The etiology of most patients is unknown. Ionizing radiation is the only clear risk factor for ACML. It is reported that among the Japanese nuclear explosion survivors, the incidence of ACML has increased sevenfold, and the incidence of young people is the highest among this group, especially 5 In children under the age of CML, CML is a malignant tumor involving hematopoietic stem cell line. It is believed that CML is mainly caused by inhibition of cell apoptosis. Chronic leukemia is less in childhood, accounting for 3% to 5% of childhood leukemia. For chronic myeloid leukemia, the clinical manifestations of chronic myeloid leukemia in children are significantly different from those in adult chronic myeloid leukemia. Therefore, chronic myeloid leukemia in children is generally divided into juvenile and adult types. Type, family, infant type, adult type IV, of which family type and infant type have similar performance, but often occur in close relatives. In 1974 Smith et al. classified children with chronic myeloid leukemia into three types: 1 adult Type; 2 family type; 3 juvenile type.

(two) pathogenesis

CML has a characteristic Philadelphia chromosome (ph) t (9; 22) (q34.1; q11.21) to fuse the proto-oncogene c-abl on chromosome 9 with the bcr gene on chromosome 22. The bcr-abl chimeric gene is a gene marker for malignant clones.
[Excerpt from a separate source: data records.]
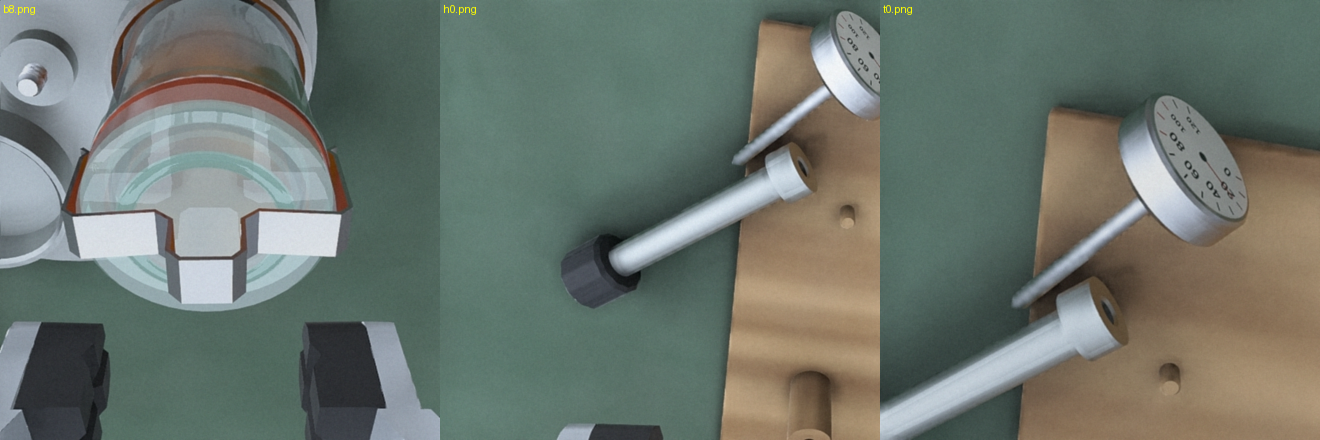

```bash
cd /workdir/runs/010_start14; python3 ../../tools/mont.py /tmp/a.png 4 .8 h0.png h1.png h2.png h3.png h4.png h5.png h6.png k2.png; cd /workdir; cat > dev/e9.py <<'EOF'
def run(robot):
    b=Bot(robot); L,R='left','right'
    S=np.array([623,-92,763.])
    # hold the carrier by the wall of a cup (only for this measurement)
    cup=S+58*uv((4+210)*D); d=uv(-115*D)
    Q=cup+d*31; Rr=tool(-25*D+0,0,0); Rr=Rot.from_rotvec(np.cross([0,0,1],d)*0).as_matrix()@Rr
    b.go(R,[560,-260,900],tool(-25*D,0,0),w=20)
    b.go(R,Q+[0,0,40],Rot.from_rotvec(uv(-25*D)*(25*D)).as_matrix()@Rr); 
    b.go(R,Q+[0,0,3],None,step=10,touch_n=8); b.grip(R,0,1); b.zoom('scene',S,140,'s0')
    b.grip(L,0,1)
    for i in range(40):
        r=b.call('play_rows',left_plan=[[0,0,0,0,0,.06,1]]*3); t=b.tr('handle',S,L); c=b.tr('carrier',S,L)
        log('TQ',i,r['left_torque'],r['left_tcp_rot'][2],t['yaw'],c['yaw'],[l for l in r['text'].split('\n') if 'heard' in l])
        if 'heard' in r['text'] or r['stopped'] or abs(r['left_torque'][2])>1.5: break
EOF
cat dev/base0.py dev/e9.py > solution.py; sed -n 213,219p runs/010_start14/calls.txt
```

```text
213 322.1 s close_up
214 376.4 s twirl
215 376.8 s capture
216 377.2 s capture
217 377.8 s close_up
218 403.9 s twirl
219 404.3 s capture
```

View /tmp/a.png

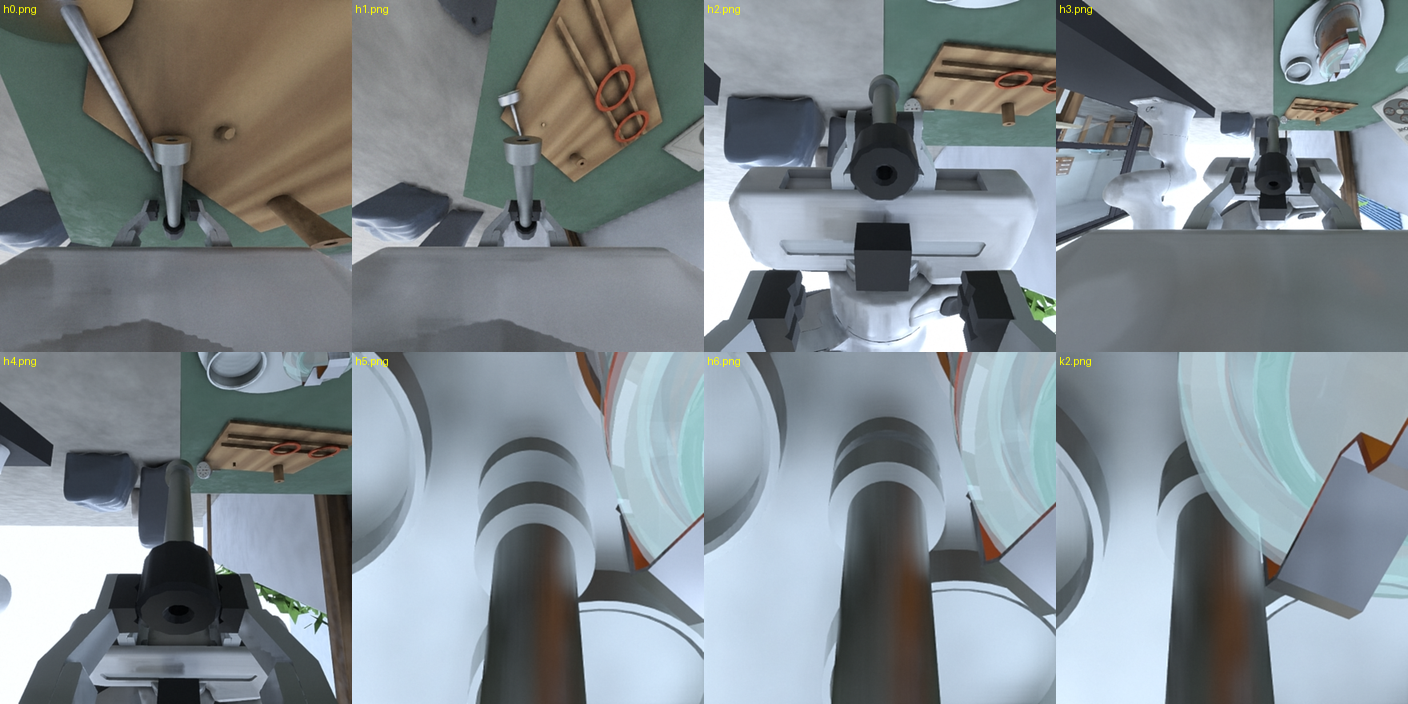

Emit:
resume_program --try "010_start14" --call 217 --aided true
This marker is present in the granulocyte, erythroid, megakaryocyte and lymphoid lines of CML patients, indicating that the lesion occurs at the level of hematopoietic stem cells, and the chimeric gene is transcribed -8.5 Kb mRNA, encoding the fusion protein-P210 bcr/abl, which plays an important role in the pathogenesis of CML by inhibiting the apoptosis delay of leukemia cells. Because it is a malignant proliferation of pluripotent hematopoietic stem cells, the granules are red. Department, megakaryocytic and other multi-line involvement, blast crisis can be converted to lymphocytic leukemia, about 85% of children with CML have Ph1 chromosome, ie t (9; 22), for Ph1 chromosome negative, using molecular biology techniques It can be divided into two subtypes: bcr recombination (Ph-bcr CML) and no bcr recombination (Ph-ber-CML). The former clinical symptoms are similar to those of Ph1 chromosome positive, and the latter clinical symptoms are not typical.

Prevention

Adult adult chronic myeloid leukemia prevention

1. Avoid contact with harmful factors Pregnant women and children should avoid exposure to harmful chemicals, ionizing radiation and other factors that cause leukemia. When exposed to poisons or radioactive materials, various protective measures should be strengthened; avoid environmental pollution, especially indoor environmental pollution; Rational use of drugs, caution with cytotoxic drugs.

2. Vigorously carry out prevention and treatment of various infectious diseases, especially viral infectious diseases, and do a good job of vaccination.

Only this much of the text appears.